Internuclear Ophthalmoplegia and Multiple Sclerosis: a Multicenter Retrospective Study

NCT07560995 · Status: NOT_YET_RECRUITING · Type: OBSERVATIONAL · Enrollment: 200

Last updated 2026-05-08

No results posted yet for this study

Summary

Internuclear ophthalmoplegia is a symptom frequently associated with multiple sclerosis (MS), although other etiologies are possible.

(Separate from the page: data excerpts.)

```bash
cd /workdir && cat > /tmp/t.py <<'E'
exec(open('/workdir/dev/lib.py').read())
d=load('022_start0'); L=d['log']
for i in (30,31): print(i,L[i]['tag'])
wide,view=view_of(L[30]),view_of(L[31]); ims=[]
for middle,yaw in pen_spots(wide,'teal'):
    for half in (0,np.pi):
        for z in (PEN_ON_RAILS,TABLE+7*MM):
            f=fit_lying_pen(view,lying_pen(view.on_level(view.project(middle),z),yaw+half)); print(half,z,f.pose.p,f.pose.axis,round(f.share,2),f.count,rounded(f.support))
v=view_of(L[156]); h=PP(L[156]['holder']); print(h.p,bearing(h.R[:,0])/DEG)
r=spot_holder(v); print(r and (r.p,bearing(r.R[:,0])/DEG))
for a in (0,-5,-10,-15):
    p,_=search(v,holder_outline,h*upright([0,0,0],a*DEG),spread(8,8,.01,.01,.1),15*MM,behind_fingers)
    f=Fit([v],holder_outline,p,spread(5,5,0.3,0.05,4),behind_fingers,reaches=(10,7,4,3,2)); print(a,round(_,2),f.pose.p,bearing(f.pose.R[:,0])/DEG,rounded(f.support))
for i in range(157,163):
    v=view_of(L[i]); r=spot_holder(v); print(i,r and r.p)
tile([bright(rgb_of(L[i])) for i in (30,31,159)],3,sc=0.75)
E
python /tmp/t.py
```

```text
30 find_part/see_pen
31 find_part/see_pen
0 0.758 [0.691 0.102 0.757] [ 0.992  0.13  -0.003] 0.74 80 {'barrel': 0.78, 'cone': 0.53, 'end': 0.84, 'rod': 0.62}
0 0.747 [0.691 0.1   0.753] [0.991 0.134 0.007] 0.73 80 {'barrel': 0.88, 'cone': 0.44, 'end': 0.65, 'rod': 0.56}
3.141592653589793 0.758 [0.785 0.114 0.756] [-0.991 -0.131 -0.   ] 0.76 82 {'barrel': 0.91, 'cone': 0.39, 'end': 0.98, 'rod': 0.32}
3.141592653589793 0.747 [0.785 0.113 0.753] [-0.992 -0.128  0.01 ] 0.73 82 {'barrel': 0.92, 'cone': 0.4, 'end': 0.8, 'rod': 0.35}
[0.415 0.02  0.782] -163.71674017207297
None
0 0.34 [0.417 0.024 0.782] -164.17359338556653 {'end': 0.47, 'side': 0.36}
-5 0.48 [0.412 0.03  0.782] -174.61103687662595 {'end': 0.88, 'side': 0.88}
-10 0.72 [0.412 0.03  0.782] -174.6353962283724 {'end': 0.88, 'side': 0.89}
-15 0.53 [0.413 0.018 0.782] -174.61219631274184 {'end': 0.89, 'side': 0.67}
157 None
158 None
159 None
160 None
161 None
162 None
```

Some patients do not meet the diagnostic criteria for MS at the time of the internuclear ophthalmoplegia episode but subsequently convert to MS. Studying this specific clinical situation may help enable earlier diagnosis of MS.

The objective is to analyze the proportion of patients with isolated internuclear ophthalmoplegia who convert to multiple sclerosis and to identify factors associated with this conversion.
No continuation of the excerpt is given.